Wonderful thread. We have a big book of books and so many avenues to travel down. Make study itself a priority and set yourself up to do small tasks that propel you forward. Read a book of the Bible, exegete a verse of scripture, do a word study, outline a chapter of the Bible for a bible study group. write a sermon on a verse. All of these can be part of the same book but you can do it so many ways!

And pray! You can't do any of this without His help.

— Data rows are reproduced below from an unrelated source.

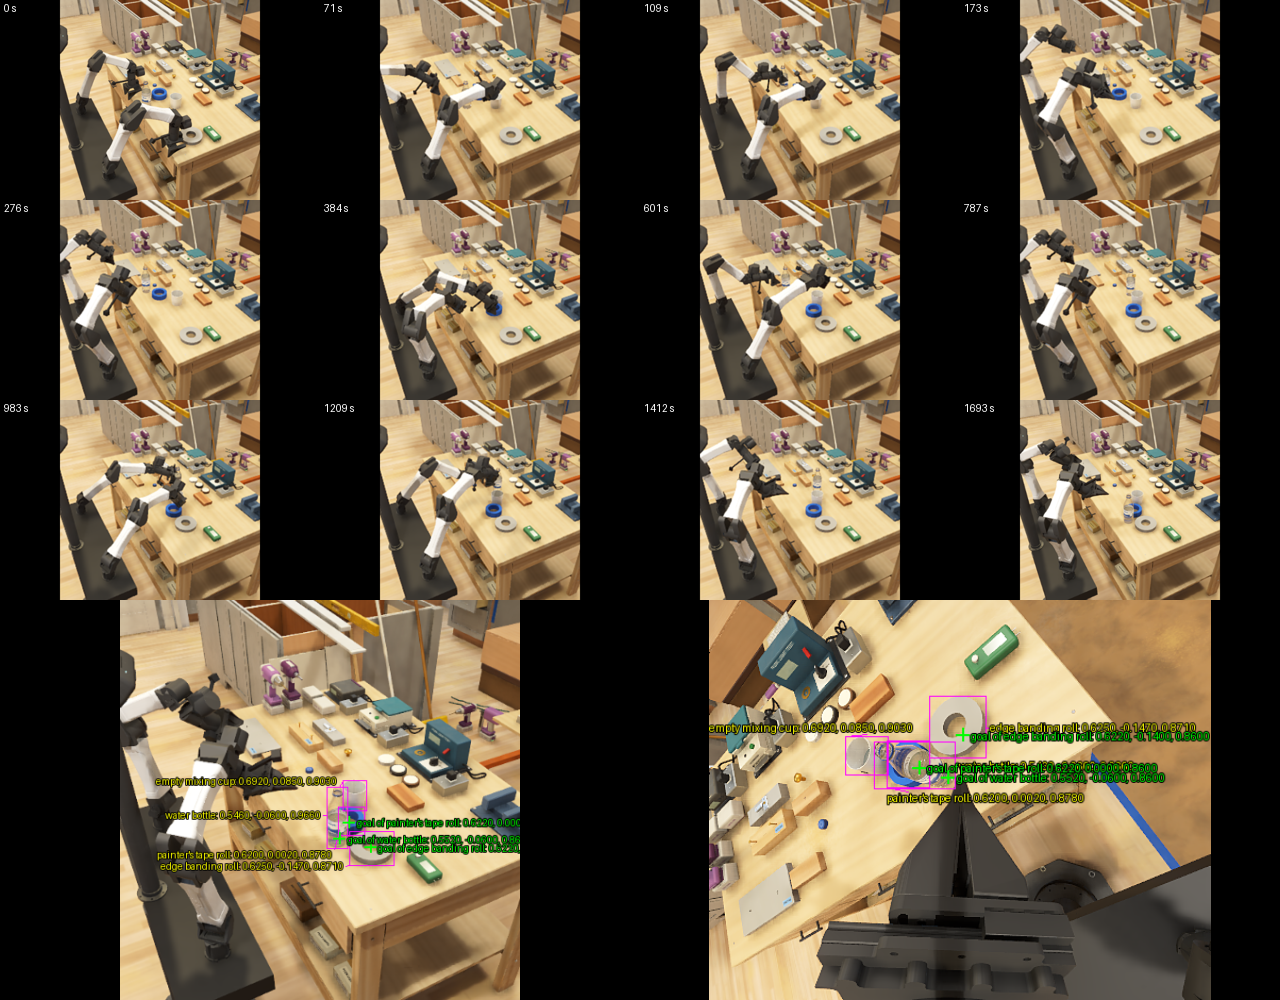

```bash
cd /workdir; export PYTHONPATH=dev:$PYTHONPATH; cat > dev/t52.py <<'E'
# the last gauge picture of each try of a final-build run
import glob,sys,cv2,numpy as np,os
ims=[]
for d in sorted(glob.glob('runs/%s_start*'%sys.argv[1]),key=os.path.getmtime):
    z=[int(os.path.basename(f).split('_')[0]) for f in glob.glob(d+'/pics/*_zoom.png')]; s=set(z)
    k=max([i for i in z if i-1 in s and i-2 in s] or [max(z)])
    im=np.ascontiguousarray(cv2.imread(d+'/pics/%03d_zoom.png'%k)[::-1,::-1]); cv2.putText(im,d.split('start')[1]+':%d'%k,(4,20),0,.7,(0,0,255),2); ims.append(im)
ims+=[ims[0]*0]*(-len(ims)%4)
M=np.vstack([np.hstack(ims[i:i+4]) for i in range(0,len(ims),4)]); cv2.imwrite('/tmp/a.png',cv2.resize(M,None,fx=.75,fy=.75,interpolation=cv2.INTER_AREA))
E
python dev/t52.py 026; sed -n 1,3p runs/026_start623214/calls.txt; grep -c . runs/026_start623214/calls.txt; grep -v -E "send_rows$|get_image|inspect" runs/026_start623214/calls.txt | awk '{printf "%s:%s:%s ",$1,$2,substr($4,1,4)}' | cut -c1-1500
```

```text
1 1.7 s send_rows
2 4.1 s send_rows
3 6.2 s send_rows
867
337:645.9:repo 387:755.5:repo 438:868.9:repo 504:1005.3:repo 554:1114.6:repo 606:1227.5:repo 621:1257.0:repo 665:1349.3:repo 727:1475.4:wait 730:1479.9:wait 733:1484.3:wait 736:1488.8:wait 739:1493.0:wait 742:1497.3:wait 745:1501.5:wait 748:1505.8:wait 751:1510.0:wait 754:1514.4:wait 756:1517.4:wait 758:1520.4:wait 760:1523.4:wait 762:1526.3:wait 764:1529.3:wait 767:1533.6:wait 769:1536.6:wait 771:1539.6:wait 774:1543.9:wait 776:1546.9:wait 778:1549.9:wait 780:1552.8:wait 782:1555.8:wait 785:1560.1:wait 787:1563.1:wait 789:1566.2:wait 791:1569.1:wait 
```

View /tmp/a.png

The mind of man is the mill of God, not to grind chaff, but wheat. Thomas Manton | Study hard, for the well is deep, and our brains are shallow. Richard Baxter

Posts 475
Michael Kinch | Forum Activity | Replied: Sat, Aug 5 2017 6:14 PM

Thanks everyone for your suggestions.  My problem has not been studying, I study everyday.  My problem is narrowing down my study, getting on track and staying on track.  When I get a new book or I am reminded of something as I study I tend to go on rabbit trails and have numerous studies going on at the same time.  The exception to this is when I have to teach a class or preach a sermon, it is easier to stay on track because I know I have to present it at a specific time. So maybe that might be a key: develop a study plan with specific completion dates and determine to stick to it.  All of your ideas are great.  Now I need to bring them together into a study plan.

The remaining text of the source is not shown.